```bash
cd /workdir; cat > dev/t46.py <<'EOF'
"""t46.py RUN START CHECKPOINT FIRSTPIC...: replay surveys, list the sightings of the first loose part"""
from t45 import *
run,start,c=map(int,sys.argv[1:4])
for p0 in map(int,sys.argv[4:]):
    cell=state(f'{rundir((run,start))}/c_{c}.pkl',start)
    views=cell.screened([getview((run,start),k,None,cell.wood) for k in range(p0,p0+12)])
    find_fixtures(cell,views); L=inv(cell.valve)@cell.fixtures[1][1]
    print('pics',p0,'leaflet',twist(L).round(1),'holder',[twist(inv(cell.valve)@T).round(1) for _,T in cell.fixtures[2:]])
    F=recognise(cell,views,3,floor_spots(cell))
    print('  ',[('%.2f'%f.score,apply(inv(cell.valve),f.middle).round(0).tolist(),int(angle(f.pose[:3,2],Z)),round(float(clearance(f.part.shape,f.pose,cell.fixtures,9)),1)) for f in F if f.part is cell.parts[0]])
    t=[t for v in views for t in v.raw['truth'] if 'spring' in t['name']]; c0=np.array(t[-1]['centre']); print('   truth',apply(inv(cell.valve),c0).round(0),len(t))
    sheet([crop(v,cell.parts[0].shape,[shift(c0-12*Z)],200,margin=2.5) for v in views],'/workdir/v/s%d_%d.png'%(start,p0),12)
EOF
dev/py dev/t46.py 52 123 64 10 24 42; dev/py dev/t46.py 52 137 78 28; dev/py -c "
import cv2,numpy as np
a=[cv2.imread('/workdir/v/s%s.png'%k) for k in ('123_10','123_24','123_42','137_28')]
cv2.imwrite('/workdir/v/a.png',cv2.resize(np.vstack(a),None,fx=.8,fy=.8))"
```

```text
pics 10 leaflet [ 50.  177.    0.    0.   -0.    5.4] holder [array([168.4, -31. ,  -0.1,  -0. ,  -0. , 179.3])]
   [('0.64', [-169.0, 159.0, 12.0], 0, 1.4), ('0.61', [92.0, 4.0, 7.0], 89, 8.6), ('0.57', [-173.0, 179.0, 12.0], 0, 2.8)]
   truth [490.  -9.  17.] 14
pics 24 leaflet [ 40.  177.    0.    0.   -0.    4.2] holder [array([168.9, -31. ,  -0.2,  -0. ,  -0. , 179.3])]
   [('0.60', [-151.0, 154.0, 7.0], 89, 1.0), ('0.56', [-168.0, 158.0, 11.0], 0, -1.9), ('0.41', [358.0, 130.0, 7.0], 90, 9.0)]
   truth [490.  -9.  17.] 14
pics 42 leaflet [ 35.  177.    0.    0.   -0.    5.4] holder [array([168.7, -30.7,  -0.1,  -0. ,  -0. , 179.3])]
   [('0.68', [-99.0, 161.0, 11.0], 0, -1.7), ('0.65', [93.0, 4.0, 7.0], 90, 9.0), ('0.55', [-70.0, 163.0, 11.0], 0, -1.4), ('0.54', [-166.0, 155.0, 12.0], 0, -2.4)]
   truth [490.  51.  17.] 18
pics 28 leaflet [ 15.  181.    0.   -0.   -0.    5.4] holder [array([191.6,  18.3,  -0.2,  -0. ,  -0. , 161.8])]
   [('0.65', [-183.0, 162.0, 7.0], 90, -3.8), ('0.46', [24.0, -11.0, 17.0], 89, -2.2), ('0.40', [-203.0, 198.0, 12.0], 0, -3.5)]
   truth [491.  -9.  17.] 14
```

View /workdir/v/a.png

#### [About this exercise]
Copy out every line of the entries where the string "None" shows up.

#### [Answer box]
    views=cell.screened([getview((run,start),k,None,cell.wood) for k in range(p0,p0+12)])
cv2.imwrite('/workdir/v/a.png',cv2.resize(np.vstack(a),None,fx=.8,fy=.8))"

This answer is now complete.